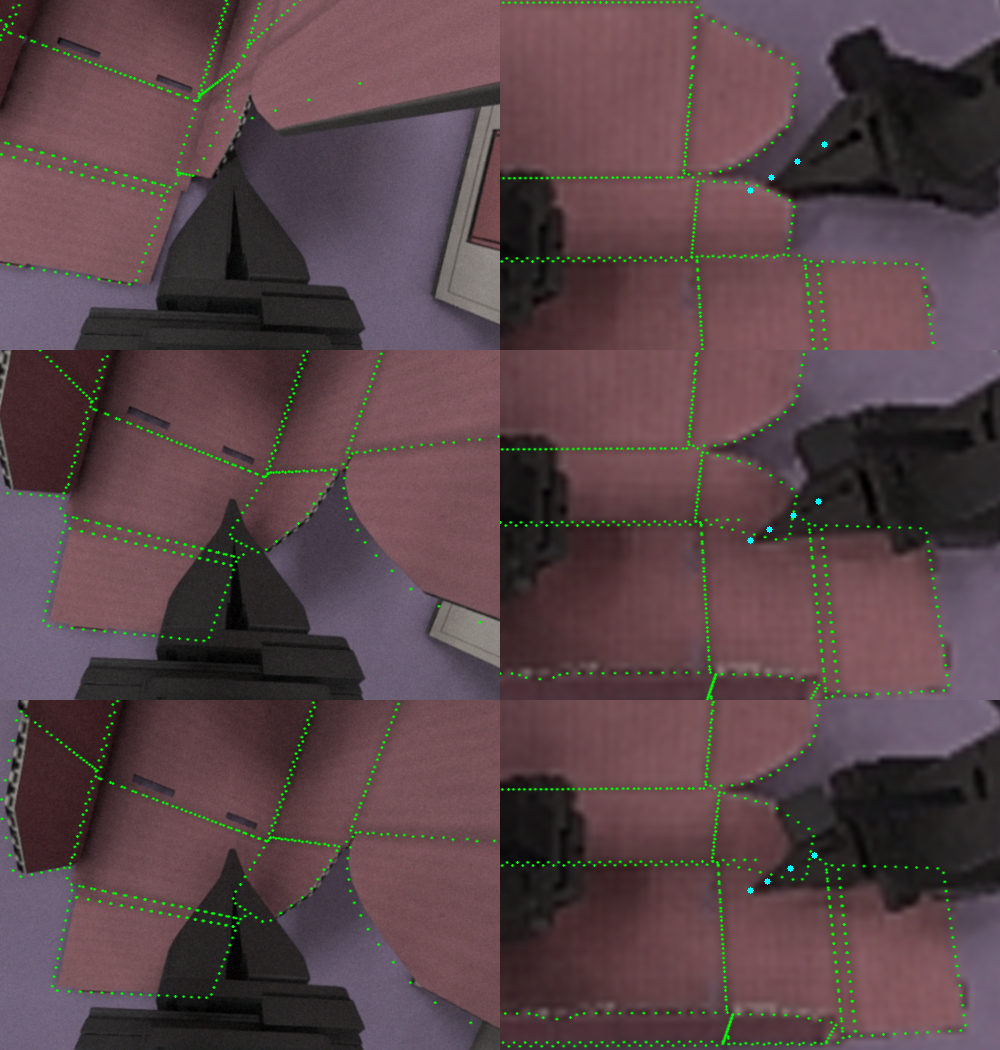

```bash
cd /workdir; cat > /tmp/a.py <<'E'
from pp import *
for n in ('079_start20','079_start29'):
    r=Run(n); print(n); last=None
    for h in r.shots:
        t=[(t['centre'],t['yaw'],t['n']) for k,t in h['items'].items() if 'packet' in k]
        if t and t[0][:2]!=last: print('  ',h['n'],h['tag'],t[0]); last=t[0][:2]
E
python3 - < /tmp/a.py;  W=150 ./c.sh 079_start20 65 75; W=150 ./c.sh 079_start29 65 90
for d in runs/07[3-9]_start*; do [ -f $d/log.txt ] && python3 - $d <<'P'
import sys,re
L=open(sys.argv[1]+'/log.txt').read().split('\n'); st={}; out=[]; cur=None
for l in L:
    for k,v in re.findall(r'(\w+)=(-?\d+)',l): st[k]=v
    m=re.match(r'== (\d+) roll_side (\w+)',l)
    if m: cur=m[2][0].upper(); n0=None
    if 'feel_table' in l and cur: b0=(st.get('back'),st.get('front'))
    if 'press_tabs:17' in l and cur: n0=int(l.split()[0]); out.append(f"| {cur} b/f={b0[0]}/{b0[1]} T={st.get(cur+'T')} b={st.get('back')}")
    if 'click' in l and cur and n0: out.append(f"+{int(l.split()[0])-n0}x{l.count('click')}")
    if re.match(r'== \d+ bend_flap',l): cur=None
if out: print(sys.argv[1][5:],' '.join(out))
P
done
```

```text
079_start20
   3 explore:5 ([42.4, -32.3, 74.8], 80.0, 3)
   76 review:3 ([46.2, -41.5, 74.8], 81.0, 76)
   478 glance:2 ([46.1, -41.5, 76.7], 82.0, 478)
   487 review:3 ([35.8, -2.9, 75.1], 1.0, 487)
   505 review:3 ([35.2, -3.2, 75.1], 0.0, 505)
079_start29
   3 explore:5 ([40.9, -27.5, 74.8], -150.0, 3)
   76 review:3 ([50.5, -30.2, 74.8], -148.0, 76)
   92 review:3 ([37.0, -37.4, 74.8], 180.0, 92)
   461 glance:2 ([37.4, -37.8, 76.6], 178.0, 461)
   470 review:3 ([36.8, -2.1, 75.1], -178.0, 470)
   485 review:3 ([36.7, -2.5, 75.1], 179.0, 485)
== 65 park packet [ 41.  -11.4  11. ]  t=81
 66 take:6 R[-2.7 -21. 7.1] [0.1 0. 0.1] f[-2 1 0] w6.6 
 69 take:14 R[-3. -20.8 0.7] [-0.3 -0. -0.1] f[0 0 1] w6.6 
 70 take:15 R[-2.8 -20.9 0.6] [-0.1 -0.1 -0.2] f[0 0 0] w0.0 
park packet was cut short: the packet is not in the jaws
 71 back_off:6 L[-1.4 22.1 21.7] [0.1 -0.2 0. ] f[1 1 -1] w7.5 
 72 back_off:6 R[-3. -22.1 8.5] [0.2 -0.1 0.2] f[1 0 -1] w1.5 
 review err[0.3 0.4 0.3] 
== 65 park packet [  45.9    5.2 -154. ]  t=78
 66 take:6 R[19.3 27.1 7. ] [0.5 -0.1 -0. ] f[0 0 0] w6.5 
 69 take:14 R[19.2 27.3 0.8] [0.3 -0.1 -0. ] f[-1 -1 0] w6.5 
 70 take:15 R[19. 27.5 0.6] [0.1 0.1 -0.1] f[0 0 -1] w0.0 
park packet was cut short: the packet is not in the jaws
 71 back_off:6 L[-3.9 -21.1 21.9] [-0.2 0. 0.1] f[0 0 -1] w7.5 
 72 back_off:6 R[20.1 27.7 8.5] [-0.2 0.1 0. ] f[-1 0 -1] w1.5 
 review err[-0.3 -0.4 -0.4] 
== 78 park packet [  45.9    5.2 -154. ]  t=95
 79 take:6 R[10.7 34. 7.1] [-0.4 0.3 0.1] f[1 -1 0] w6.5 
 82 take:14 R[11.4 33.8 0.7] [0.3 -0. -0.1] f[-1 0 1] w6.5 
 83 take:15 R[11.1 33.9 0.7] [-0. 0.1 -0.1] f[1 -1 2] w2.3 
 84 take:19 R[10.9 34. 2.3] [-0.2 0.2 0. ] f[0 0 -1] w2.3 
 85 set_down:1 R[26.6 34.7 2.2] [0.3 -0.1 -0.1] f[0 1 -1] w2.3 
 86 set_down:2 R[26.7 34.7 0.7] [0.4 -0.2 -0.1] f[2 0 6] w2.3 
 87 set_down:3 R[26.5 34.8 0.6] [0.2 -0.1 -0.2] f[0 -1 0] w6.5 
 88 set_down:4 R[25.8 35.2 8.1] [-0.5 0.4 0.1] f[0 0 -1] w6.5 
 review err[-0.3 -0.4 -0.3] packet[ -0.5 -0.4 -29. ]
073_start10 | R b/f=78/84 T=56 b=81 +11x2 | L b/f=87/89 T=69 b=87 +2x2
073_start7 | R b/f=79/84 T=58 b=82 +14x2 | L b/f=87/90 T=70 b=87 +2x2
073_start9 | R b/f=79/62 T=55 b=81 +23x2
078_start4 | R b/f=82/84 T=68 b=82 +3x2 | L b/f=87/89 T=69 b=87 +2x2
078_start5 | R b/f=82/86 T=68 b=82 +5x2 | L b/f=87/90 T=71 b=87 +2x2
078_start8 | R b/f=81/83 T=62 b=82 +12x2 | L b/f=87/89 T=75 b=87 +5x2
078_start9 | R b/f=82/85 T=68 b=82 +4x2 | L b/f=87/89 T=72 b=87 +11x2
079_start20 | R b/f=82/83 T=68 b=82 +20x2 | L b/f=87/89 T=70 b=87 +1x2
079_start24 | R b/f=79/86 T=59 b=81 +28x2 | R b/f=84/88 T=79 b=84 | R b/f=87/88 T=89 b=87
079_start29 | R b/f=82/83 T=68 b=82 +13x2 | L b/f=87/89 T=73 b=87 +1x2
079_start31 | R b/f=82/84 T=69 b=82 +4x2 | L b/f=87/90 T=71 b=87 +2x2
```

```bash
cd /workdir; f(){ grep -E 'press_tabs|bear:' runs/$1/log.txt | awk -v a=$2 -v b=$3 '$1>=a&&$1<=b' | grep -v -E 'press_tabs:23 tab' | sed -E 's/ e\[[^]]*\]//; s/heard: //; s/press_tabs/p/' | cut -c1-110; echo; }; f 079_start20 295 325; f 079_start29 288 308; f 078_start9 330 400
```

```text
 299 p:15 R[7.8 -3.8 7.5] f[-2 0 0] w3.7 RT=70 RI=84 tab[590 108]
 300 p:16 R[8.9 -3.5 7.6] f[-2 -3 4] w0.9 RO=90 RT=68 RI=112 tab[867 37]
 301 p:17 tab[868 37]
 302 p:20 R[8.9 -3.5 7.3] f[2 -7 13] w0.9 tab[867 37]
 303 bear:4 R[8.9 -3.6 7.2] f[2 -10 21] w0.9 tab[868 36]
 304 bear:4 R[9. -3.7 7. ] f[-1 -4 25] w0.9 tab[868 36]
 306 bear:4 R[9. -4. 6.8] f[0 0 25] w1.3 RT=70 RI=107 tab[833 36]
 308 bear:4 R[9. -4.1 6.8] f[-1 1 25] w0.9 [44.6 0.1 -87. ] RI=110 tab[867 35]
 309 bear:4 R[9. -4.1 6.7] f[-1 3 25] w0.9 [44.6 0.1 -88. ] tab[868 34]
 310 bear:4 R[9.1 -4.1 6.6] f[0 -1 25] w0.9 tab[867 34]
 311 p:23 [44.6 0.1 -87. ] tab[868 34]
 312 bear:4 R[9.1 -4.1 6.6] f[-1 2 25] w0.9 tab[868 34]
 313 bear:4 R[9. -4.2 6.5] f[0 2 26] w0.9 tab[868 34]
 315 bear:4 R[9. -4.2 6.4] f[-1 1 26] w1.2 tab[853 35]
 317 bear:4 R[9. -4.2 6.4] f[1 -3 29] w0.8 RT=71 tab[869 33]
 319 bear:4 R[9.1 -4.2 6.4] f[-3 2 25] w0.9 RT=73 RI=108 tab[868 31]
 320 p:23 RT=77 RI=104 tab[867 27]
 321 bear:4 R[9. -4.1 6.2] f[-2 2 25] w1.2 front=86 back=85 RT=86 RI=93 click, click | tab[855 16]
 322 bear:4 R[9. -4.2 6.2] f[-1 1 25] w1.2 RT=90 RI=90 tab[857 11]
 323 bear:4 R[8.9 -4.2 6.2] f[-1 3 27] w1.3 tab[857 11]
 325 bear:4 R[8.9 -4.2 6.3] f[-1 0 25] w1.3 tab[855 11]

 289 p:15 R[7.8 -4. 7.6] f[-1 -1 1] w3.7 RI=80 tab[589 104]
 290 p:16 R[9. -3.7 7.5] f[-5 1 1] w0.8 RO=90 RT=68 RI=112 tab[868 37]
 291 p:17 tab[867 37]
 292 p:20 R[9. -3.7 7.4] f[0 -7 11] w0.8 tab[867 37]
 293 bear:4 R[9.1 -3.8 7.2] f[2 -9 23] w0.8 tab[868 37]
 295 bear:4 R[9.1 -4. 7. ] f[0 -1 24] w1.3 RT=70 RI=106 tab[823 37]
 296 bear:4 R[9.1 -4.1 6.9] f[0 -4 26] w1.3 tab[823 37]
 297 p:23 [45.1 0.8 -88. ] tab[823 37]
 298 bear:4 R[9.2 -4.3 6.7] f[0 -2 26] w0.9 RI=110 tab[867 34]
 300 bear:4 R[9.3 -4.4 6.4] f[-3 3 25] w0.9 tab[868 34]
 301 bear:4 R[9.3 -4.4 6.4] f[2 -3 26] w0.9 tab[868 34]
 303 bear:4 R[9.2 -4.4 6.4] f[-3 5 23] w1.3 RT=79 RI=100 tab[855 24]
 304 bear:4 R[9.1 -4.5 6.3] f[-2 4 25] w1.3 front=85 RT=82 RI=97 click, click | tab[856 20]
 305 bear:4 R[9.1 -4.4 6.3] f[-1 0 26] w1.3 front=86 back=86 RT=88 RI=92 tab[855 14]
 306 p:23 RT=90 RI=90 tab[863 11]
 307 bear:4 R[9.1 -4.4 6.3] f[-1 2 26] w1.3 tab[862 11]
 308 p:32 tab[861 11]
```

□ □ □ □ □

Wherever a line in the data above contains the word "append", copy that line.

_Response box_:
    if 'press_tabs:17' in l and cur: n0=int(l.split()[0]); out.append(f"| {cur} b/f={b0[0]}/{b0[1]} T={st.get(cur+'T')} b={st.get('back')}")
    if 'click' in l and cur and n0: out.append(f"+{int(l.split()[0])-n0}x{l.count('click')}")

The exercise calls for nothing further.